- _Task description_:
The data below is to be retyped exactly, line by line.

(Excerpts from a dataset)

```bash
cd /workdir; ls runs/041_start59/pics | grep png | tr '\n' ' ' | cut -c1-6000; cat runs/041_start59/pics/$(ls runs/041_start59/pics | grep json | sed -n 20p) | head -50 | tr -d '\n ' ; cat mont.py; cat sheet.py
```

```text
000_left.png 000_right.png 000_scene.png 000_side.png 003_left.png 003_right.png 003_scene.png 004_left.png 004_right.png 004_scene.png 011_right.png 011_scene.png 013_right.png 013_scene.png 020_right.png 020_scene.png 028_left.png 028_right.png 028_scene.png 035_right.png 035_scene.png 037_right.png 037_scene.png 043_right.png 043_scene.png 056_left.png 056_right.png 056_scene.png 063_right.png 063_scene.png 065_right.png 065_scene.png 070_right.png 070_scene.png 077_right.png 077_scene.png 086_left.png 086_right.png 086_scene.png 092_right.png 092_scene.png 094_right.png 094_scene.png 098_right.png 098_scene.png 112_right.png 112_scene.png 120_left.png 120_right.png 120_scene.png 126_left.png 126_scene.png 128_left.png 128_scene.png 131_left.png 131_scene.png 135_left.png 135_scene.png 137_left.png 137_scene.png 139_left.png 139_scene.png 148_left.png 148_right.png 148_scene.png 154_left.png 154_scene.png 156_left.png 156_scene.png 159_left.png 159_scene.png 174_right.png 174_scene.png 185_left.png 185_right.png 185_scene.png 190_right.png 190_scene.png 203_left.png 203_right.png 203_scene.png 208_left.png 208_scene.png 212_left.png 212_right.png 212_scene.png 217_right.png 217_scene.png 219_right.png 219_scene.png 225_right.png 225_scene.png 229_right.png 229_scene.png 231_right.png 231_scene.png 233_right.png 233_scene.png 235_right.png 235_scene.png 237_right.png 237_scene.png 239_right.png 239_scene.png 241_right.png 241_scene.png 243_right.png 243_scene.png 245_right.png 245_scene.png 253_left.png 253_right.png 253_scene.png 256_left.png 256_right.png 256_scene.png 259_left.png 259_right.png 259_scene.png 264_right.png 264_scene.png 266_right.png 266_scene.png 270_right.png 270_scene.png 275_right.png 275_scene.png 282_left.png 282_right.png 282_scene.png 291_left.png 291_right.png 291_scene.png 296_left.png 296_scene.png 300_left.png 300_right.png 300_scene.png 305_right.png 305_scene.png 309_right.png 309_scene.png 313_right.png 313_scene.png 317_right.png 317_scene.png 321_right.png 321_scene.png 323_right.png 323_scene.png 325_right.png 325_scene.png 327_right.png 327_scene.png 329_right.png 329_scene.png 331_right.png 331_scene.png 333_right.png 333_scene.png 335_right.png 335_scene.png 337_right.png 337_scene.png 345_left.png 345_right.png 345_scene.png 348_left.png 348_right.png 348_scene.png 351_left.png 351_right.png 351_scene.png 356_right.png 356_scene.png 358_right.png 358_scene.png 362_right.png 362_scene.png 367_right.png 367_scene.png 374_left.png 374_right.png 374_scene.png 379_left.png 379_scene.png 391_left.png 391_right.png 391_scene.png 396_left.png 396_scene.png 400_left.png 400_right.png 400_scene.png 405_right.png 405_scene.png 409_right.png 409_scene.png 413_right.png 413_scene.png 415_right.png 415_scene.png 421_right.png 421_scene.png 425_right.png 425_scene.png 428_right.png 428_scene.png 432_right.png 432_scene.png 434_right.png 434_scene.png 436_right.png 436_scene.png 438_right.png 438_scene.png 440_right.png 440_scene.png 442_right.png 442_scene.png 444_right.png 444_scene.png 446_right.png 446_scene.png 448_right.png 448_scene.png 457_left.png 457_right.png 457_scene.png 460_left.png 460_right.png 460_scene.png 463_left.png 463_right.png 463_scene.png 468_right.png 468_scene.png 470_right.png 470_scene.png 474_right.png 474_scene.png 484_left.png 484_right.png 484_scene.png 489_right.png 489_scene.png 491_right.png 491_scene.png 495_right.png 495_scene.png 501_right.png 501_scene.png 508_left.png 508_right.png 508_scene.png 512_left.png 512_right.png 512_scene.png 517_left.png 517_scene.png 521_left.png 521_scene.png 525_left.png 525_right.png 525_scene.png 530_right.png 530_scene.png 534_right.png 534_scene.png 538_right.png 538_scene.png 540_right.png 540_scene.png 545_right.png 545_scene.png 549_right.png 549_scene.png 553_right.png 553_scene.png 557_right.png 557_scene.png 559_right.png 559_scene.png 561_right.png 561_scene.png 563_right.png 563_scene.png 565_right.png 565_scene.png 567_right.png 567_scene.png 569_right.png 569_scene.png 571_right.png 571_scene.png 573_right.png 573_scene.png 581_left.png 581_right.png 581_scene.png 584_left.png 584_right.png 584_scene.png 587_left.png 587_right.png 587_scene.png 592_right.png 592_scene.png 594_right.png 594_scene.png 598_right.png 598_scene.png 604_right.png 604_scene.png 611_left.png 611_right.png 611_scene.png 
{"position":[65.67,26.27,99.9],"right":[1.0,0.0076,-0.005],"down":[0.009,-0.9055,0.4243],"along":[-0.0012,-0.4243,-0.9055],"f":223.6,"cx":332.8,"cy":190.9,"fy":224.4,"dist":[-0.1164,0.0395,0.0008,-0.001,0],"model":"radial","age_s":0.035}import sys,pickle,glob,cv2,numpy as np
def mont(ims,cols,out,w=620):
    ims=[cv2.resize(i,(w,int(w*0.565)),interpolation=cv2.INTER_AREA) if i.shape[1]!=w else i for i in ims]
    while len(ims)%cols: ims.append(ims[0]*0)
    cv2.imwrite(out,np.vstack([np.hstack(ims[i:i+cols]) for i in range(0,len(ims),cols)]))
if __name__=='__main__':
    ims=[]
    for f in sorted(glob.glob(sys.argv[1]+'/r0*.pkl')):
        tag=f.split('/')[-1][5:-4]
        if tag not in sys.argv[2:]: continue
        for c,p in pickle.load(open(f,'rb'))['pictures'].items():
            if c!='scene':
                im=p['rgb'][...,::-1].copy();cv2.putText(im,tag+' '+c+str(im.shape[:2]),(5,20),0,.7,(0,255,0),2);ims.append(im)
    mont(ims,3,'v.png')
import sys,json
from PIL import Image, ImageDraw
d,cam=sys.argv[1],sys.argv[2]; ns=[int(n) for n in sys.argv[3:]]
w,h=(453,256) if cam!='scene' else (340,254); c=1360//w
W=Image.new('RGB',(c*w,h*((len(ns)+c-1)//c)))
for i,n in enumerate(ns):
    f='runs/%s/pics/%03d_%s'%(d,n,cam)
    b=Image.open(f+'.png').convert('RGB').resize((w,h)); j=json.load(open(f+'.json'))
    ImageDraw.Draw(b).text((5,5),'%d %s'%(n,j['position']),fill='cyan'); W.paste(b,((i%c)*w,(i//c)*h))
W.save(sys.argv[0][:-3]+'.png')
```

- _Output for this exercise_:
```bash
cd /workdir; ls runs/041_start59/pics | grep png | tr '\n' ' ' | cut -c1-6000; cat runs/041_start59/pics/$(ls runs/041_start59/pics | grep json | sed -n 20p) | head -50 | tr -d '\n ' ; cat mont.py; cat sheet.py
```

```text
000_left.png 000_right.png 000_scene.png 000_side.png 003_left.png 003_right.png 003_scene.png 004_left.png 004_right.png 004_scene.png 011_right.png 011_scene.png 013_right.png 013_scene.png 020_right.png 020_scene.png 028_left.png 028_right.png 028_scene.png 035_right.png 035_scene.png 037_right.png 037_scene.png 043_right.png 043_scene.png 056_left.png 056_right.png 056_scene.png 063_right.png 063_scene.png 065_right.png 065_scene.png 070_right.png 070_scene.png 077_right.png 077_scene.png 086_left.png 086_right.png 086_scene.png 092_right.png 092_scene.png 094_right.png 094_scene.png 098_right.png 098_scene.png 112_right.png 112_scene.png 120_left.png 120_right.png 120_scene.png 126_left.png 126_scene.png 128_left.png 128_scene.png 131_left.png 131_scene.png 135_left.png 135_scene.png 137_left.png 137_scene.png 139_left.png 139_scene.png 148_left.png 148_right.png 148_scene.png 154_left.png 154_scene.png 156_left.png 156_scene.png 159_left.png 159_scene.png 174_right.png 174_scene.png 185_left.png 185_right.png 185_scene.png 190_right.png 190_scene.png 203_left.png 203_right.png 203_scene.png 208_left.png 208_scene.png 212_left.png 212_right.png 212_scene.png 217_right.png 217_scene.png 219_right.png 219_scene.png 225_right.png 225_scene.png 229_right.png 229_scene.png 231_right.png 231_scene.png 233_right.png 233_scene.png 235_right.png 235_scene.png 237_right.png 237_scene.png 239_right.png 239_scene.png 241_right.png 241_scene.png 243_right.png 243_scene.png 245_right.png 245_scene.png 253_left.png 253_right.png 253_scene.png 256_left.png 256_right.png 256_scene.png 259_left.png 259_right.png 259_scene.png 264_right.png 264_scene.png 266_right.png 266_scene.png 270_right.png 270_scene.png 275_right.png 275_scene.png 282_left.png 282_right.png 282_scene.png 291_left.png 291_right.png 291_scene.png 296_left.png 296_scene.png 300_left.png 300_right.png 300_scene.png 305_right.png 305_scene.png 309_right.png 309_scene.png 313_right.png 313_scene.png 317_right.png 317_scene.png 321_right.png 321_scene.png 323_right.png 323_scene.png 325_right.png 325_scene.png 327_right.png 327_scene.png 329_right.png 329_scene.png 331_right.png 331_scene.png 333_right.png 333_scene.png 335_right.png 335_scene.png 337_right.png 337_scene.png 345_left.png 345_right.png 345_scene.png 348_left.png 348_right.png 348_scene.png 351_left.png 351_right.png 351_scene.png 356_right.png 356_scene.png 358_right.png 358_scene.png 362_right.png 362_scene.png 367_right.png 367_scene.png 374_left.png 374_right.png 374_scene.png 379_left.png 379_scene.png 391_left.png 391_right.png 391_scene.png 396_left.png 396_scene.png 400_left.png 400_right.png 400_scene.png 405_right.png 405_scene.png 409_right.png 409_scene.png 413_right.png 413_scene.png 415_right.png 415_scene.png 421_right.png 421_scene.png 425_right.png 425_scene.png 428_right.png 428_scene.png 432_right.png 432_scene.png 434_right.png 434_scene.png 436_right.png 436_scene.png 438_right.png 438_scene.png 440_right.png 440_scene.png 442_right.png 442_scene.png 444_right.png 444_scene.png 446_right.png 446_scene.png 448_right.png 448_scene.png 457_left.png 457_right.png 457_scene.png 460_left.png 460_right.png 460_scene.png 463_left.png 463_right.png 463_scene.png 468_right.png 468_scene.png 470_right.png 470_scene.png 474_right.png 474_scene.png 484_left.png 484_right.png 484_scene.png 489_right.png 489_scene.png 491_right.png 491_scene.png 495_right.png 495_scene.png 501_right.png 501_scene.png 508_left.png 508_right.png 508_scene.png 512_left.png 512_right.png 512_scene.png 517_left.png 517_scene.png 521_left.png 521_scene.png 525_left.png 525_right.png 525_scene.png 530_right.png 530_scene.png 534_right.png 534_scene.png 538_right.png 538_scene.png 540_right.png 540_scene.png 545_right.png 545_scene.png 549_right.png 549_scene.png 553_right.png 553_scene.png 557_right.png 557_scene.png 559_right.png 559_scene.png 561_right.png 561_scene.png 563_right.png 563_scene.png 565_right.png 565_scene.png 567_right.png 567_scene.png 569_right.png 569_scene.png 571_right.png 571_scene.png 573_right.png 573_scene.png 581_left.png 581_right.png 581_scene.png 584_left.png 584_right.png 584_scene.png 587_left.png 587_right.png 587_scene.png 592_right.png 592_scene.png 594_right.png 594_scene.png 598_right.png 598_scene.png 604_right.png 604_scene.png 611_left.png 611_right.png 611_scene.png 
{"position":[65.67,26.27,99.9],"right":[1.0,0.0076,-0.005],"down":[0.009,-0.9055,0.4243],"along":[-0.0012,-0.4243,-0.9055],"f":223.6,"cx":332.8,"cy":190.9,"fy":224.4,"dist":[-0.1164,0.0395,0.0008,-0.001,0],"model":"radial","age_s":0.035}import sys,pickle,glob,cv2,numpy as np
def mont(ims,cols,out,w=620):
    ims=[cv2.resize(i,(w,int(w*0.565)),interpolation=cv2.INTER_AREA) if i.shape[1]!=w else i for i in ims]
    while len(ims)%cols: ims.append(ims[0]*0)
    cv2.imwrite(out,np.vstack([np.hstack(ims[i:i+cols]) for i in range(0,len(ims),cols)]))
if __name__=='__main__':
    ims=[]
    for f in sorted(glob.glob(sys.argv[1]+'/r0*.pkl')):
        tag=f.split('/')[-1][5:-4]
        if tag not in sys.argv[2:]: continue
        for c,p in pickle.load(open(f,'rb'))['pictures'].items():
            if c!='scene':
                im=p['rgb'][...,::-1].copy();cv2.putText(im,tag+' '+c+str(im.shape[:2]),(5,20),0,.7,(0,255,0),2);ims.append(im)
    mont(ims,3,'v.png')
import sys,json
from PIL import Image, ImageDraw
d,cam=sys.argv[1],sys.argv[2]; ns=[int(n) for n in sys.argv[3:]]
w,h=(453,256) if cam!='scene' else (340,254); c=1360//w
W=Image.new('RGB',(c*w,h*((len(ns)+c-1)//c)))
for i,n in enumerate(ns):
    f='runs/%s/pics/%03d_%s'%(d,n,cam)
    b=Image.open(f+'.png').convert('RGB').resize((w,h)); j=json.load(open(f+'.json'))
    ImageDraw.Draw(b).text((5,5),'%d %s'%(n,j['position']),fill='cyan'); W.paste(b,((i%c)*w,(i//c)*h))
W.save(sys.argv[0][:-3]+'.png')
```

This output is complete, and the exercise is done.